I like to walk. Walk along the rivers, streams. through the woods and fields, maybe just around the block. But there was one walk a few years ago I should not have taken. That was the walk around the beaver pond in Fairfield, Ohio,   
     I had visited the pond many times. Sometimes after a heavy rain the dam would be damaged but the beavers would quickly get to work repairing it. They turned a small stream into a large pond by building that dam.
     Well, back to that fateful walk. As I walked along the edge of the pond on that cool spring morning I observed a kingfisher and two or three blue herons, each trying to catch his breakfast of small fish. Dozens of bullfrogs and greenfrogs jumped into the glistening water as I disturbed their peacefull morning. Every so often I heard the sound of a fish breaking the surface of the water.  I saw a few turtles in the beaver pond.  I thought I saw a large snake, but it was just a crooked stick. It's funny how your mind can play tricks on you as you anticipate what you will see next.  It was just a stick. 

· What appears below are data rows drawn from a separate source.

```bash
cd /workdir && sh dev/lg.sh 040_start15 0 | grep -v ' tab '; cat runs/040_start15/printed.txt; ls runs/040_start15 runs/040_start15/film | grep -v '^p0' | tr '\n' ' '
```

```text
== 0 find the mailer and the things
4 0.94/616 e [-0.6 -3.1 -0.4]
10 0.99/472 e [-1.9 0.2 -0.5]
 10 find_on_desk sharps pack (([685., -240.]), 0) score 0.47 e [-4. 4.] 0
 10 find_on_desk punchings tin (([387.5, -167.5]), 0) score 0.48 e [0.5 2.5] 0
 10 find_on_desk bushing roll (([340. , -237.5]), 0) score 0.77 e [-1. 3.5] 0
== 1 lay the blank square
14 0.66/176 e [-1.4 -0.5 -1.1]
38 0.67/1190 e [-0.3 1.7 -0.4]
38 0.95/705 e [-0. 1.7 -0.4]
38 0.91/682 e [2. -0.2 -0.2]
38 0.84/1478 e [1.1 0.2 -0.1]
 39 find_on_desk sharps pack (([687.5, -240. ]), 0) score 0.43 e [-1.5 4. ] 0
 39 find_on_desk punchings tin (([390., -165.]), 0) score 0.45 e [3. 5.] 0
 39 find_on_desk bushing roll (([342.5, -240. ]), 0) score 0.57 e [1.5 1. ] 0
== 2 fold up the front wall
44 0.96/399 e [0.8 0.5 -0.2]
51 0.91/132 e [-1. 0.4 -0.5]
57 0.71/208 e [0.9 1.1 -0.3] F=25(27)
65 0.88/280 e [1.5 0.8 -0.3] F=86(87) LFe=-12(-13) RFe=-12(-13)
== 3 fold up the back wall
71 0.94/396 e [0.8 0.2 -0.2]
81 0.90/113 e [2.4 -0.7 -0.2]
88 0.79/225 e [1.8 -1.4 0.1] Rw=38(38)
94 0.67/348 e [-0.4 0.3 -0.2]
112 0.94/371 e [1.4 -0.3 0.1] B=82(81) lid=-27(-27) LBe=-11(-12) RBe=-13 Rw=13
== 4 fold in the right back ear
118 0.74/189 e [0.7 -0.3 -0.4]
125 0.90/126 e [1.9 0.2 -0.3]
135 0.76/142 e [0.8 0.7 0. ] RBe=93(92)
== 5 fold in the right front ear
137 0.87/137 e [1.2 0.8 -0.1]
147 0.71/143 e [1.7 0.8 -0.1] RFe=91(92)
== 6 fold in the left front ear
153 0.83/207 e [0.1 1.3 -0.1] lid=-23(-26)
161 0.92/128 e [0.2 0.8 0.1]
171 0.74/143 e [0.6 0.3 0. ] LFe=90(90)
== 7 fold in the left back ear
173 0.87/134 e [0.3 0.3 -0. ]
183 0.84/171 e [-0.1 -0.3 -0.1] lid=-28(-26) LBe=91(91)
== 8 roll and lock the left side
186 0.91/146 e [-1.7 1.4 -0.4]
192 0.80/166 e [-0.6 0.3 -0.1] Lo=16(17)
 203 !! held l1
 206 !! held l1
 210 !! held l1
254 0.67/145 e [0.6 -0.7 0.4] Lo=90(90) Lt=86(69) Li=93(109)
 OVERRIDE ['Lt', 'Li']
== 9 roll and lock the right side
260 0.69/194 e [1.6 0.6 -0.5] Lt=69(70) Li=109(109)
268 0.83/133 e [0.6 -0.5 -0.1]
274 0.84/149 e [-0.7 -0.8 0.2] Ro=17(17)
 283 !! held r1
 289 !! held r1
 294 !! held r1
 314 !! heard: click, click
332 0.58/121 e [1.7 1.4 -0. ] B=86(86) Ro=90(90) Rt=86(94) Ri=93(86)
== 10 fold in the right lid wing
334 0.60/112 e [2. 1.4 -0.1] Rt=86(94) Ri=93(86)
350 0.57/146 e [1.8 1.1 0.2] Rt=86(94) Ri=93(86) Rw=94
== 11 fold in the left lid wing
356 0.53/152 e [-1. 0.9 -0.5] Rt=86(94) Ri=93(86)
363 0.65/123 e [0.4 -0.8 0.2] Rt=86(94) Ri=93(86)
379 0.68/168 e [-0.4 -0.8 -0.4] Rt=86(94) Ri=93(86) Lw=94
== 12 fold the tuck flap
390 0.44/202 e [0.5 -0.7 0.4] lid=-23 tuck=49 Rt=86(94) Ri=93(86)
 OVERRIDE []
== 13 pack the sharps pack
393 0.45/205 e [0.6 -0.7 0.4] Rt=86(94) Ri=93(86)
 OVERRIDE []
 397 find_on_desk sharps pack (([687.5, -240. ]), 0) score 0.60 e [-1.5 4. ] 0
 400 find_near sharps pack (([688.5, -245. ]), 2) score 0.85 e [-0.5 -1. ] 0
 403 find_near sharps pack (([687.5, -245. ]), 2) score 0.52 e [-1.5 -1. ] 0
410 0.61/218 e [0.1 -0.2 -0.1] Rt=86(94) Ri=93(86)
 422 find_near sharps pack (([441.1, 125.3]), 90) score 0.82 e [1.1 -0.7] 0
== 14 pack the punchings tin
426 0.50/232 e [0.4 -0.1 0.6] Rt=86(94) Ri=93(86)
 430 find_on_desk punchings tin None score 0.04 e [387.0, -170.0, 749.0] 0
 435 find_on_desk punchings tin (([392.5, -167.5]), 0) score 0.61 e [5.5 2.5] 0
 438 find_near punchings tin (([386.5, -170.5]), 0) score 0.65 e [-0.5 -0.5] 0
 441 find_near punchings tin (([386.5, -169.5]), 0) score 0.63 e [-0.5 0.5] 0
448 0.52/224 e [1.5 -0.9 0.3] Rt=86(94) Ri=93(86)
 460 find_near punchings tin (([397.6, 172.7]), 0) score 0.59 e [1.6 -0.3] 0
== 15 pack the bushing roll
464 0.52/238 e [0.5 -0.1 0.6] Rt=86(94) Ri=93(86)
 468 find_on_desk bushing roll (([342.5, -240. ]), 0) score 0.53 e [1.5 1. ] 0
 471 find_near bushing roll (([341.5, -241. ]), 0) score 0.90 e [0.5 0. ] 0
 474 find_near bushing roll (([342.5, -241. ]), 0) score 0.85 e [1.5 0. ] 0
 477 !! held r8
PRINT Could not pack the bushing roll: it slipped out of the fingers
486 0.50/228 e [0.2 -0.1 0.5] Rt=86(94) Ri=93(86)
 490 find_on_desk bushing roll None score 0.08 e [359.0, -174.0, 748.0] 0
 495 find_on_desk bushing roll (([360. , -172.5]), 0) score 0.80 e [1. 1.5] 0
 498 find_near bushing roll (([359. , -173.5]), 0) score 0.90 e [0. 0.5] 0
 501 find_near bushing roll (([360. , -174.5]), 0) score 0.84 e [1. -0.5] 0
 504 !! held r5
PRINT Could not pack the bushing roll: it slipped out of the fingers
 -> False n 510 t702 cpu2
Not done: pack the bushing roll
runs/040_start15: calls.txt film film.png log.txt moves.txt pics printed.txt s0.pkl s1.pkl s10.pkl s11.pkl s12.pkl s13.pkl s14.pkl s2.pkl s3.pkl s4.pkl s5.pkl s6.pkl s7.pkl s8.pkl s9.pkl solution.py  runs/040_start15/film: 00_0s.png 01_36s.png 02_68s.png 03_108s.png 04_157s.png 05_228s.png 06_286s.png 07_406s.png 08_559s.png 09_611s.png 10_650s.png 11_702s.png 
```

     It was then that I frightened the mother duck. She was sitting behind a tuft of long grass just inches from the water. She didn't see me approaching and I didn't see her till she hit the water, with four very small ducklings right behind her. The babies couldn't have been more than a day or two old. She quickly led them across the pond to an area where "the intruder" could not bother them.
     Watching them as they crossed the pond I took a few more steps, then a surprise, a fifth duckling jumped into the pond. Why he was left behind I don't know. Maybe he was sleeping. He hit the water and started calling out to his mother, peep, peep, peep. Then his mother called from the other side of the pond. She would call with a quack and the baby would respond with a peep. It was funny to watch.  
     The young duckling got half way to its mother, then suddenly dissappeared. Something pulled it under water.  It was gone!  I couldn't believe it.  About two seconds later it popped back to the surface. It was calling frantically to its mother now. Calling fast and loud. Peep, peep, peep, peep. The mother duck raced to try to get to her young one. She traveled across that water faster than I thought a duck could swim. But It was too late, the duckling was pulled under again, this time he didn't come back up. 
     I don"t know what got the poor thing. A large catfish?  Maybe.  But now that I think about it I think it was probably a
snapping turtle. I had seen a large one in that pond one time before.
     The mother duck seemed bewildered, she swam in a circle a few times, still calling out. Of course there was no reply, In a few seconds she headed back to the ducklings she had left on the other side of the pond. Did any of them understand what had just happened?  I don't know. A second later it was just as if nothing had happened. Everything back to normal.
     The kingfisher and herons were still trying to catch breakfast, the frogs still jumped in ahead of my footsteps. The stick was still a stick. But I kept wishing that I would have walked somewhere else. Then the baby duck would not have met his fate on that spring morning. 
      Be careful.  There are a lot of snapping turtles out there.   And they don't all live in a beaver pond.   Take care.